To be clear: that reconciliation tooling is not built yet. It is a near-term pilot, and it only helps for claude.ai sessions — Cowork has nothing on the API side to join against. Today the durable move is simpler: run the Compliance Log on every review and keep its output, in your own retained library, alongside whatever the API export gives you.

Turning the feed on

The Compliance API is admin-only. It is unlocked by a Compliance Access Key the primary owner creates in claude.ai (full access), or an Admin API key in the Console (Activity Feed only). The CCO usually needs IT to enable it. Here is a request template the CCO can hand IT verbatim:

Compliance team request: Enable + export Claude Compliance API for
audit-trail review.

Scope: Members of {[email protected]}.
Slice: Sessions where attached files match /pp/* OR session title contains
       any of {"P&P", "policy", "review", "refresh", "Compliance for Claude"}.
Frequency: Monthly export, NDJSON or CSV (Anthropic retains 180 days, so
           export on a schedule and retain on our side).
Retention: 7 years on our side (matches firm's compliance record-retention
           policy).
Reason: Standing audit-trail program for AI use on compliance work.
        Supports OCC AI accountability expectations + your AI inventory
        obligations.
Note: claude.ai sessions only — Claude Cowork is not covered by the
      Compliance API, so Cowork reviews rely on the Compliance Log artifact.
Destination: {[email protected]} SharePoint library
             "Compliance for Claude Reviews / _evidence-feed".

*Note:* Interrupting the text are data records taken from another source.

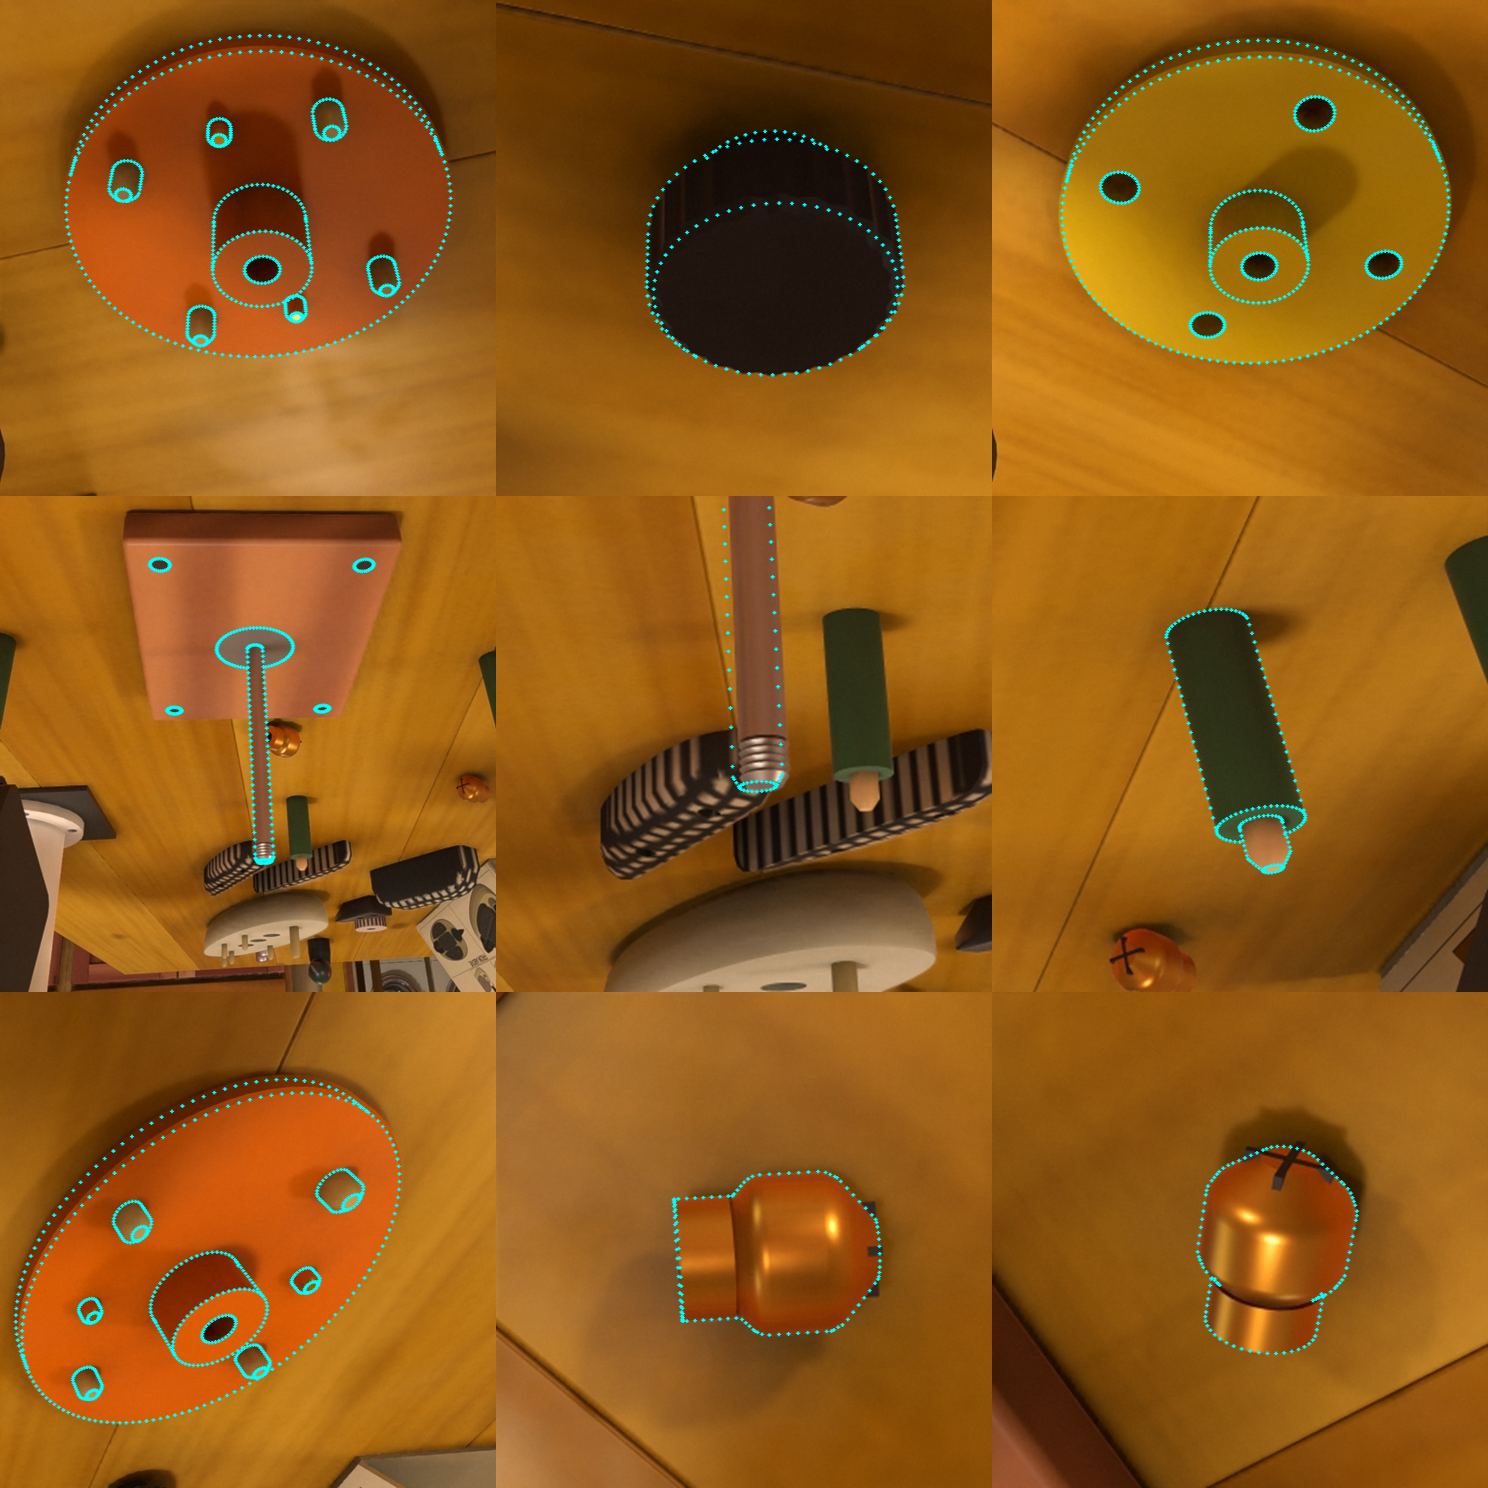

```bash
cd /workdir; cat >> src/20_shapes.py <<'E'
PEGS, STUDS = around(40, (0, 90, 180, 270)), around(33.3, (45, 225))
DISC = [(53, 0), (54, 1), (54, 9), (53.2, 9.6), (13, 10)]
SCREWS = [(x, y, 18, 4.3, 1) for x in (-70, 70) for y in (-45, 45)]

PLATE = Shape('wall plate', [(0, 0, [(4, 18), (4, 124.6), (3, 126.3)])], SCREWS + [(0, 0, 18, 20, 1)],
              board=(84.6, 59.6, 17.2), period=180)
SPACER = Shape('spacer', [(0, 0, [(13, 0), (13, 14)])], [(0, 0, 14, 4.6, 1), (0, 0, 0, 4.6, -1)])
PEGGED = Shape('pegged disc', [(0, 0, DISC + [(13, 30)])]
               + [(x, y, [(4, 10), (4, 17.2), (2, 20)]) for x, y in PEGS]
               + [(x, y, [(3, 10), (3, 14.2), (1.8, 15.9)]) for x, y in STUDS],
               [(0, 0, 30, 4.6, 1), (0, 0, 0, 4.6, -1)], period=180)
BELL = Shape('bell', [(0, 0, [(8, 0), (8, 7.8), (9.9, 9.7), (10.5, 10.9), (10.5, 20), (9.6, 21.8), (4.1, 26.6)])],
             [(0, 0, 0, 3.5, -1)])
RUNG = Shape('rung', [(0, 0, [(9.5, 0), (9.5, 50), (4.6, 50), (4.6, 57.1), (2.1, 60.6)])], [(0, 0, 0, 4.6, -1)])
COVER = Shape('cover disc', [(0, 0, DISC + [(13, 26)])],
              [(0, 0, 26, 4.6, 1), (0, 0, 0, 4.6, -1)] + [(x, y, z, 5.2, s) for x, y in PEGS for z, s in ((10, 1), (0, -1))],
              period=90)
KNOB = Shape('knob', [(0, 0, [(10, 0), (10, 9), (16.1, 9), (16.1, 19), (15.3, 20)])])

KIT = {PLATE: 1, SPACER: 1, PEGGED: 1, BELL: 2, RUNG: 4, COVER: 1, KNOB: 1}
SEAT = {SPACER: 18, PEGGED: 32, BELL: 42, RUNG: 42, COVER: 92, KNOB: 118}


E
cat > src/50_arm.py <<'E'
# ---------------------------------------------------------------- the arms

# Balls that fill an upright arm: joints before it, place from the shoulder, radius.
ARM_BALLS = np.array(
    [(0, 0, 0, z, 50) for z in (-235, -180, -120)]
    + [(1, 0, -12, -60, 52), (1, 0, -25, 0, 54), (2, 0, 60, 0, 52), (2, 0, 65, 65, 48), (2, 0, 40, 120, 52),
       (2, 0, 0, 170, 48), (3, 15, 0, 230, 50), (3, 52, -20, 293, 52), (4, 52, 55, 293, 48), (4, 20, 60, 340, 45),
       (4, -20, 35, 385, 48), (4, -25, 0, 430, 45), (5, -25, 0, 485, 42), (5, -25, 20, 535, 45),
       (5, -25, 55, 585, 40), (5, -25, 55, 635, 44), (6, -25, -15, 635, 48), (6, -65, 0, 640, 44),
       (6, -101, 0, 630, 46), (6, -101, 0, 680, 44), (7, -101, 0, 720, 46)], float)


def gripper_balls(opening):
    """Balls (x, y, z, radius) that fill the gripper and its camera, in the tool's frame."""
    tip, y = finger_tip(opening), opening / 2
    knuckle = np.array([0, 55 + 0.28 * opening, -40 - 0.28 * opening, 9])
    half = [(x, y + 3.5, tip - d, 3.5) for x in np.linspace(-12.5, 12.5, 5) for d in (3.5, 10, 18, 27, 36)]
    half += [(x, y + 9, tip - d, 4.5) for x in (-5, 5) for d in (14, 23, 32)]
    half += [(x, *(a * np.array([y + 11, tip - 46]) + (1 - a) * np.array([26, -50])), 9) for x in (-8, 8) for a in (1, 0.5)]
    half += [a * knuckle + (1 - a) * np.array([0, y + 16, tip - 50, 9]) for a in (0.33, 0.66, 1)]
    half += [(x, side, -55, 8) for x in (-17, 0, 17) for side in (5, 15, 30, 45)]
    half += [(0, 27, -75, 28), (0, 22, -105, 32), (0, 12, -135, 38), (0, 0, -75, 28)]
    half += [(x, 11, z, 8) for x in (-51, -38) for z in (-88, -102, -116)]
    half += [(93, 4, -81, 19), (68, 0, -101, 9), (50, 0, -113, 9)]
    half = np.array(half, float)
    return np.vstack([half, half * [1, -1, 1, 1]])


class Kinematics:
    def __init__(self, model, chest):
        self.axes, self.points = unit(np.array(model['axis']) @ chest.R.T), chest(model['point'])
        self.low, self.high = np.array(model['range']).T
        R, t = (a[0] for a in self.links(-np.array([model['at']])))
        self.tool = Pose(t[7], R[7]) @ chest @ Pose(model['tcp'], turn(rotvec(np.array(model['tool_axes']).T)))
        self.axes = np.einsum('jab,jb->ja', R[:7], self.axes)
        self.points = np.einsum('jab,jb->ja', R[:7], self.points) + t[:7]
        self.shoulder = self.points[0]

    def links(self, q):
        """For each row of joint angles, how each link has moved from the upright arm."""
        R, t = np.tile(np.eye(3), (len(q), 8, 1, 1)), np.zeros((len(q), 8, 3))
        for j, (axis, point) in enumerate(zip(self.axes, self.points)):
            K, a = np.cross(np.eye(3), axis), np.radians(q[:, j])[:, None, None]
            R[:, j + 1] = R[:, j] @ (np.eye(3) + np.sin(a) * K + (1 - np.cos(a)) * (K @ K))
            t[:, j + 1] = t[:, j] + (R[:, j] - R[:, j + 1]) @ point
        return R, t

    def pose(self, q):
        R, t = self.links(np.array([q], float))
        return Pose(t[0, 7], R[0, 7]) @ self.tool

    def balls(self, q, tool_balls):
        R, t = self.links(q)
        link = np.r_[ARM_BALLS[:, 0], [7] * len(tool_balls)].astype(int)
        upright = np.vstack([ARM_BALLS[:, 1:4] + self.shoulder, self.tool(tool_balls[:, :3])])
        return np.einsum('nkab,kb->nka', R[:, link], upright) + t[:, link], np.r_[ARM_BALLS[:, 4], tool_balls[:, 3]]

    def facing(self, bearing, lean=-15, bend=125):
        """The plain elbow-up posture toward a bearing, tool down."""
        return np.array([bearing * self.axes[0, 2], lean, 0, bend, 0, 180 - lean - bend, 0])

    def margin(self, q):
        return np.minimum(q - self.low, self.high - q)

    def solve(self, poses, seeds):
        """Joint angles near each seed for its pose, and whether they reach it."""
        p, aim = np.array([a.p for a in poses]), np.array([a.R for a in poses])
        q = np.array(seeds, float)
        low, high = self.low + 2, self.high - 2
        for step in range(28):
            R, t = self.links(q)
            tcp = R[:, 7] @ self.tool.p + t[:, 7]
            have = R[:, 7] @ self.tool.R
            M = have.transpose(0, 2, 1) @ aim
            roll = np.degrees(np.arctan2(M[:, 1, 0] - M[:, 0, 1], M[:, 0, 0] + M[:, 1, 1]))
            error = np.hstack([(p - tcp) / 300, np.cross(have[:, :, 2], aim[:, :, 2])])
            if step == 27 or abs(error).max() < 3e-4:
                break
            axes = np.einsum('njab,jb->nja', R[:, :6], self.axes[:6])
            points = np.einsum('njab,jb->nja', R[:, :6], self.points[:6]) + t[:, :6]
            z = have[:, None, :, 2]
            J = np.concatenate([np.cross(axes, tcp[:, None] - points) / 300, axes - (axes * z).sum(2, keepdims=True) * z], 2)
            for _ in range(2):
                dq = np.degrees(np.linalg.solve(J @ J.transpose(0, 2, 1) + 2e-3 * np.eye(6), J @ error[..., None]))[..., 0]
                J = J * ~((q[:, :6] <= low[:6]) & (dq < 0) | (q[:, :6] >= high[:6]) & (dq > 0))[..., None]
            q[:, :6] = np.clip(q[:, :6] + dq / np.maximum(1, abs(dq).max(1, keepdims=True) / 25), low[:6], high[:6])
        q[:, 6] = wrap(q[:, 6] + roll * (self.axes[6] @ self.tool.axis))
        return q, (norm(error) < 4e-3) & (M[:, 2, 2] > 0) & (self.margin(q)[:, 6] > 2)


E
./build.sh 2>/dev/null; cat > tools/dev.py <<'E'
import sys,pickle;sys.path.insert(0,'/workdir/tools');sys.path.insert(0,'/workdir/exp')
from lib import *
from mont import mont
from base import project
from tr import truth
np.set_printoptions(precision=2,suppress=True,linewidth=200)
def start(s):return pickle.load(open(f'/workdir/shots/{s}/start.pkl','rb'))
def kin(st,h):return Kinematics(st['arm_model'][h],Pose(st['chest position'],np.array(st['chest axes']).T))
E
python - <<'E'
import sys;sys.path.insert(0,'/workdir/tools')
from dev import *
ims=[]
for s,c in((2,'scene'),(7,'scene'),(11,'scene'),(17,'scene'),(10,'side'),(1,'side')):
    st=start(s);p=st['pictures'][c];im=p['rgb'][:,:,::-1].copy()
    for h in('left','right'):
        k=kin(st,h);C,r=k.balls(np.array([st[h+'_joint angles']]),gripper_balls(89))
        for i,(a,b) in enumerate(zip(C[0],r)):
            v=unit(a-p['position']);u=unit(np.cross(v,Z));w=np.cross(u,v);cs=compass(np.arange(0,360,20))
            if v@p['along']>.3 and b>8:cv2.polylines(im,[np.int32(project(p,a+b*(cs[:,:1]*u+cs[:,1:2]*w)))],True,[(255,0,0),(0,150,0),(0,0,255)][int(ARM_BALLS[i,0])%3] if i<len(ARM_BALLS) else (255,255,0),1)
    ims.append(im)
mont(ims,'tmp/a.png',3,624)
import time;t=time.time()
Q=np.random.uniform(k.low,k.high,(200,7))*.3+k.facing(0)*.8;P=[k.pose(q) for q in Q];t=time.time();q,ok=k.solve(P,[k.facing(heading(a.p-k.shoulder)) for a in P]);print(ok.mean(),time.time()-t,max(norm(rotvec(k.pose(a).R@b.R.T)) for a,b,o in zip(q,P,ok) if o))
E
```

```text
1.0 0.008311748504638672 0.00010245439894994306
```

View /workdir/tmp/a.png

Compliance team owns the report and remediation; IT owns the feed plumbing.

What you can do today

  1. Check your plan. Enterprise almost certainly has the Compliance API (ask IT to enable it). Team has a capped CSV audit export only. Pro has none.
  2. Turn on the feed for your claude.ai sessions and export it on a schedule into a library you control. Anthropic keeps only 180 days, so the retained copy is on you.
  3. Use the Compliance Log on every P&P review — especially in Cowork, where the API cannot reach. The Compliance Log drops into any project or Cowork session.
  4. Keep the Compliance Log outputs in your own retained library. Same SharePoint folder as the API export. See the Microsoft 365 walkthrough for the recommended folder shape.